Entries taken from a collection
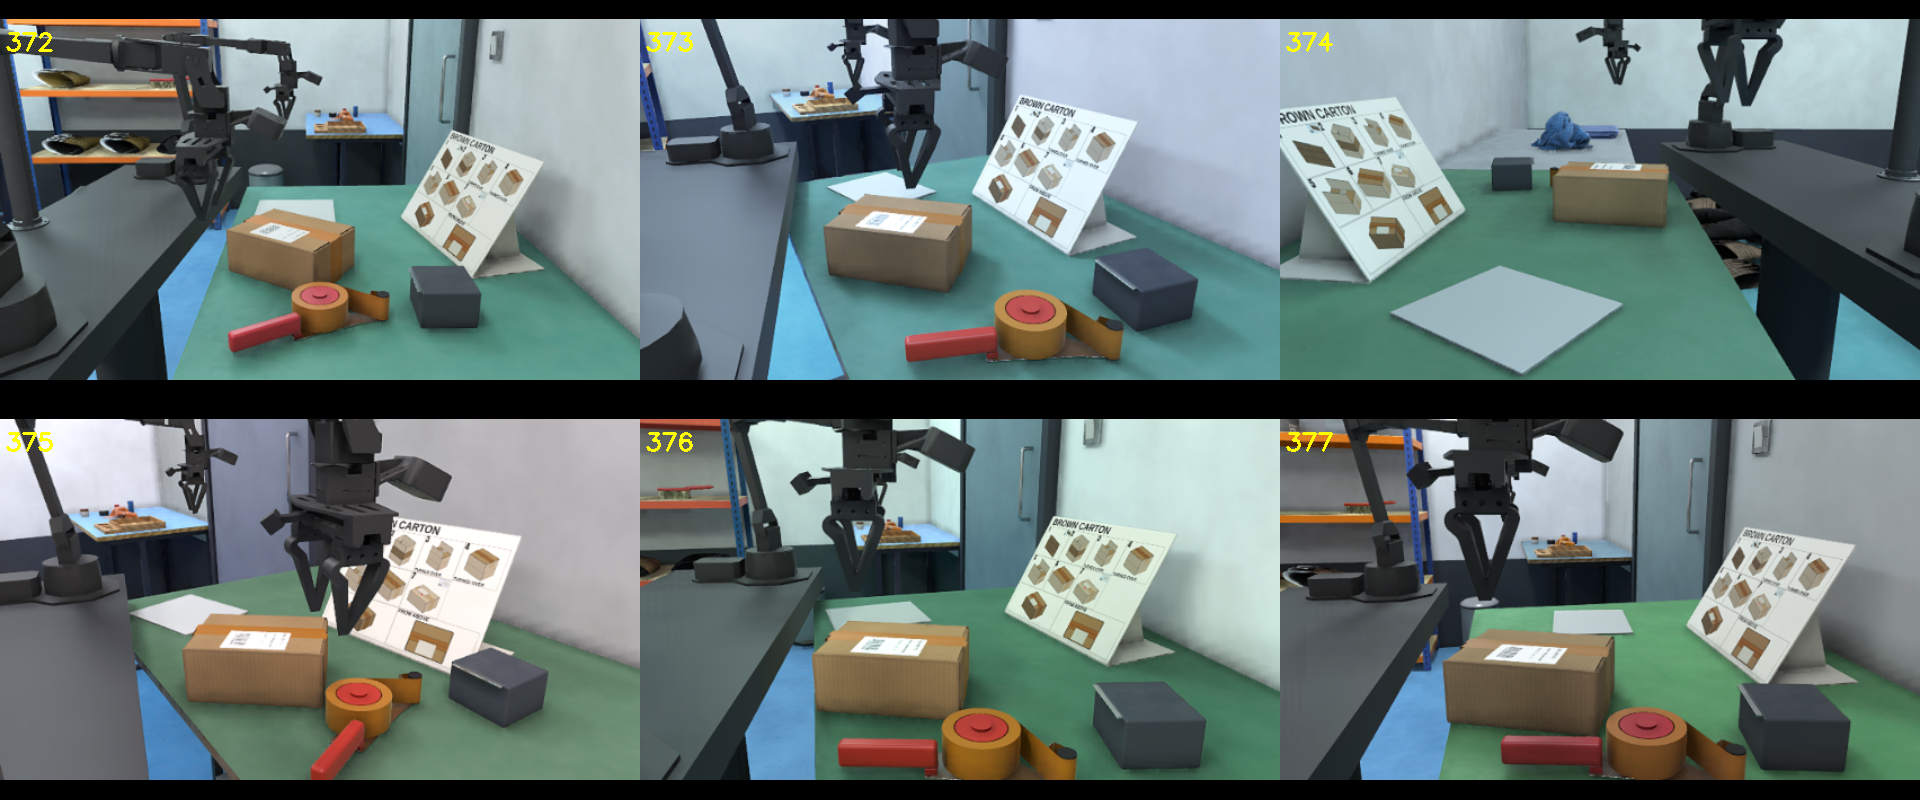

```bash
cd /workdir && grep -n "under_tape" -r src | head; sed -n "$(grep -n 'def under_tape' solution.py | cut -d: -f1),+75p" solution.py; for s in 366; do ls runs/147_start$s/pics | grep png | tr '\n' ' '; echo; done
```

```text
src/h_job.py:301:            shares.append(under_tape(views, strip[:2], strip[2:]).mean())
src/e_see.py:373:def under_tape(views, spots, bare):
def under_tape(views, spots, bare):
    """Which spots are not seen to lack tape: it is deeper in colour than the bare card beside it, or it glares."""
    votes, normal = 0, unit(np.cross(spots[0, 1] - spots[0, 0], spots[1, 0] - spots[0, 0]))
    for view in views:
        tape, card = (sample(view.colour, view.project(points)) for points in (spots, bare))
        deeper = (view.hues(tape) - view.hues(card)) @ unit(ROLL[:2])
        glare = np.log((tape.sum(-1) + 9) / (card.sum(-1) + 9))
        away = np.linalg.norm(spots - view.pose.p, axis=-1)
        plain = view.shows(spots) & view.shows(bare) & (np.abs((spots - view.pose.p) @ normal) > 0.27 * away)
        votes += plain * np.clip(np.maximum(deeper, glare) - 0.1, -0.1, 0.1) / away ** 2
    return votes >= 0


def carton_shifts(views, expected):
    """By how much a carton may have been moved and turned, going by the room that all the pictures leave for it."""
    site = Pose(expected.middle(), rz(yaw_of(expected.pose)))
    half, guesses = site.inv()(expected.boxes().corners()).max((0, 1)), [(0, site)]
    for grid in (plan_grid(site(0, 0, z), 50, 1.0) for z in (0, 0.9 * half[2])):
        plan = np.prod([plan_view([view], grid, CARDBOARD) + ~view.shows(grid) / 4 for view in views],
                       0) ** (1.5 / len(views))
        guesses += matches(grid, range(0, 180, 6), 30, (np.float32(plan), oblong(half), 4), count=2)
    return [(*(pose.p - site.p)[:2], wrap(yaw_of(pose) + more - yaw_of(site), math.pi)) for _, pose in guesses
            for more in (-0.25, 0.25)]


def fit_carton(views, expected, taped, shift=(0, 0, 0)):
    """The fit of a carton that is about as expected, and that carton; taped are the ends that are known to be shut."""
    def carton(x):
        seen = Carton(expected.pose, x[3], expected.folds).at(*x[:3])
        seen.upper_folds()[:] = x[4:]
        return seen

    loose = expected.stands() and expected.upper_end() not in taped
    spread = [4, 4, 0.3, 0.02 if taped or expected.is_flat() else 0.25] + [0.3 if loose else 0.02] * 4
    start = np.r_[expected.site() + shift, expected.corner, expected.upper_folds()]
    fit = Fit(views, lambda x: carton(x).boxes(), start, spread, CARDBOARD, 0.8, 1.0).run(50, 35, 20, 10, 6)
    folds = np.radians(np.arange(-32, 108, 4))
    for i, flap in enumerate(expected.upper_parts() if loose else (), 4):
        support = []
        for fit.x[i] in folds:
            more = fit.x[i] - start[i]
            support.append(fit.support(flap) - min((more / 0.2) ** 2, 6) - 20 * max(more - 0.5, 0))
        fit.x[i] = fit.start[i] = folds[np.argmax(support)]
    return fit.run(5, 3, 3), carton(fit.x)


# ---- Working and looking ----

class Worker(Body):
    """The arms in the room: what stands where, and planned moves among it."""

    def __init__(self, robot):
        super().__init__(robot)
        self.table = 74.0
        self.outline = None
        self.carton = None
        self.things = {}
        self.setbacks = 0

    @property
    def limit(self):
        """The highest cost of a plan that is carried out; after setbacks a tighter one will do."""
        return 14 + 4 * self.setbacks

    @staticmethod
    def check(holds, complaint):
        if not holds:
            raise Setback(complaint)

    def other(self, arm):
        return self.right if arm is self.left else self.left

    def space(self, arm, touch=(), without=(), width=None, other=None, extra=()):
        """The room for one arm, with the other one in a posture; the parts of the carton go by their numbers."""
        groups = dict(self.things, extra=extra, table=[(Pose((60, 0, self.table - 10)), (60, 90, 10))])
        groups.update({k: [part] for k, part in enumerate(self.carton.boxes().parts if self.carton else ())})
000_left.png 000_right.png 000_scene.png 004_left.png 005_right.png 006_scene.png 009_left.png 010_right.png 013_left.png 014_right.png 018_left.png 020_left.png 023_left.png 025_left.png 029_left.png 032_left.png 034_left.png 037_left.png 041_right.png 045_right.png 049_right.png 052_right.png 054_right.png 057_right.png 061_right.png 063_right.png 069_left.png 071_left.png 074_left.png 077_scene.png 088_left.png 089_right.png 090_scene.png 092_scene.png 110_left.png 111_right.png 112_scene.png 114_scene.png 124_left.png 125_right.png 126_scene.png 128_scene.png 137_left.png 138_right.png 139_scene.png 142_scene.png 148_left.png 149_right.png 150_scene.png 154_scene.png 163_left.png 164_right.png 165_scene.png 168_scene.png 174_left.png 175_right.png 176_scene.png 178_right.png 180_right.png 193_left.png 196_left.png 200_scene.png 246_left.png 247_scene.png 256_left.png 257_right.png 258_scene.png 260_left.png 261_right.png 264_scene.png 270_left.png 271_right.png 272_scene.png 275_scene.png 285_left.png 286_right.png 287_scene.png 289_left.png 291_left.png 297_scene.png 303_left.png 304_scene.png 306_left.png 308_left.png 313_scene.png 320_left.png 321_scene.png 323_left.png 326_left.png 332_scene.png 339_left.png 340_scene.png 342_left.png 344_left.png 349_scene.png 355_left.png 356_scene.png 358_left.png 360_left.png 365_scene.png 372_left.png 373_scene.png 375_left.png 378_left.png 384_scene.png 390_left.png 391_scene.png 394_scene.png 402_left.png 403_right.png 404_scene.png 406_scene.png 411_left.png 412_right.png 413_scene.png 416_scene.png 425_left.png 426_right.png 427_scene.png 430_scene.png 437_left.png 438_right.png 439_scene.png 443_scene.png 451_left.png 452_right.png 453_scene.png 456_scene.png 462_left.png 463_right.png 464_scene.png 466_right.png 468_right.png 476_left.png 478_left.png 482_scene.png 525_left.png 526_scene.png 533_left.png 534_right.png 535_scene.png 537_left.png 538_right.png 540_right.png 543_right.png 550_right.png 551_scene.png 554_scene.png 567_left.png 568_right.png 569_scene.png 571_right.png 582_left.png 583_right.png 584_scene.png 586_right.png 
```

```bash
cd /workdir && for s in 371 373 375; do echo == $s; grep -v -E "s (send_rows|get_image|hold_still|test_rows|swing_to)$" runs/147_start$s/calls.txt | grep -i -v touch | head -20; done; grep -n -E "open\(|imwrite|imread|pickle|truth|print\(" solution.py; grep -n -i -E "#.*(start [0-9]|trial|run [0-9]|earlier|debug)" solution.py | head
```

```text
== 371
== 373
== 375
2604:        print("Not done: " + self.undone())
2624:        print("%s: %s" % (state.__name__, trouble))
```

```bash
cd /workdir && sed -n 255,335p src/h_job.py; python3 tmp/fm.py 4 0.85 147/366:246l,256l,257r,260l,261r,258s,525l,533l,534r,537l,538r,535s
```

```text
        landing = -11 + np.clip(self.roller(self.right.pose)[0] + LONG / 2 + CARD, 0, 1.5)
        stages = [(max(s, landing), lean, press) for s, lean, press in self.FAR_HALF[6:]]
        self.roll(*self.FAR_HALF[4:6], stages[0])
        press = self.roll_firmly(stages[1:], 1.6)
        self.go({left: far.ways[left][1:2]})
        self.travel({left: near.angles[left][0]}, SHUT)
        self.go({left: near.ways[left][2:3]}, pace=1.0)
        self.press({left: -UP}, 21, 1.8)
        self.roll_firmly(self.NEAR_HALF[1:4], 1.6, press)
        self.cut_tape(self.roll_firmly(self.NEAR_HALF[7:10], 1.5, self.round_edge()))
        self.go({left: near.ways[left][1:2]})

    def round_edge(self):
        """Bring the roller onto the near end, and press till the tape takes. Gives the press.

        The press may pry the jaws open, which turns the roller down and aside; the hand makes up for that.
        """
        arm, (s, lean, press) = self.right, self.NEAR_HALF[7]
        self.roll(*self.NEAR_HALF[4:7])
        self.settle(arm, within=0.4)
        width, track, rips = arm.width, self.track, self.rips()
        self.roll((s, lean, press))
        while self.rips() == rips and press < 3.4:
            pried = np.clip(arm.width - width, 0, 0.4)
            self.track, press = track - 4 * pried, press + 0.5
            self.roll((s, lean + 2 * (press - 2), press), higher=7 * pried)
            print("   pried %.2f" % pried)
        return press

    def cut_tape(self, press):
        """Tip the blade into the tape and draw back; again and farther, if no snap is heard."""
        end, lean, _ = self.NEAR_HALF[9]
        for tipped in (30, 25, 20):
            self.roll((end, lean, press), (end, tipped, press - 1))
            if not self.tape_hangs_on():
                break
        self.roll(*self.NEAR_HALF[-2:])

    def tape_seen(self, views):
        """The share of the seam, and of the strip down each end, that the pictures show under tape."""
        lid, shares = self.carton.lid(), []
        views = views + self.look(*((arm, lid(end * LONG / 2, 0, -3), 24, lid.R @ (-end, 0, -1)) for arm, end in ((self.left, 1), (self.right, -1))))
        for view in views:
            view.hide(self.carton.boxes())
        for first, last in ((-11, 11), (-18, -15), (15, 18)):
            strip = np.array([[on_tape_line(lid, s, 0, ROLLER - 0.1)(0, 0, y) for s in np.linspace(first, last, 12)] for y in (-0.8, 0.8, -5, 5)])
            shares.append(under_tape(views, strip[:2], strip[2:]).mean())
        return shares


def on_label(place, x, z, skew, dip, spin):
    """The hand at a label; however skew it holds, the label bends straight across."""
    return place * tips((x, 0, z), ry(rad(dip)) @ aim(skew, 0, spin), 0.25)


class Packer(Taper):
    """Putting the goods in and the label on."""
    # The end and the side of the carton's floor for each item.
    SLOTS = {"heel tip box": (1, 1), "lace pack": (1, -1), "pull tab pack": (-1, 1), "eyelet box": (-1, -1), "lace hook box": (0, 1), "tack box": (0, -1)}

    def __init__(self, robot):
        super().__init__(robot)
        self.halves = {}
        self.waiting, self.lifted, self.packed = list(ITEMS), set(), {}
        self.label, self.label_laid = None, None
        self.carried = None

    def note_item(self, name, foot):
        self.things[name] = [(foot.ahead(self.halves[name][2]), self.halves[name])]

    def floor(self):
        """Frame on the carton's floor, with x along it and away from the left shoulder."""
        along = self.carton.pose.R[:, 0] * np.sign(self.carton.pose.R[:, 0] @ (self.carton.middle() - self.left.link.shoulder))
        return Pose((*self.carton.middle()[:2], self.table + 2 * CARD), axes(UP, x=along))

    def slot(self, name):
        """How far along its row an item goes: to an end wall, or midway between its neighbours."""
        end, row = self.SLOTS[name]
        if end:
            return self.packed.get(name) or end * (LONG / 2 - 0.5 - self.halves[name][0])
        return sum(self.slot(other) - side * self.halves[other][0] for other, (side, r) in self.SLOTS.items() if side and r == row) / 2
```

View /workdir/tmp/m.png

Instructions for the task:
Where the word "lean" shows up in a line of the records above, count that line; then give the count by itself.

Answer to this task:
6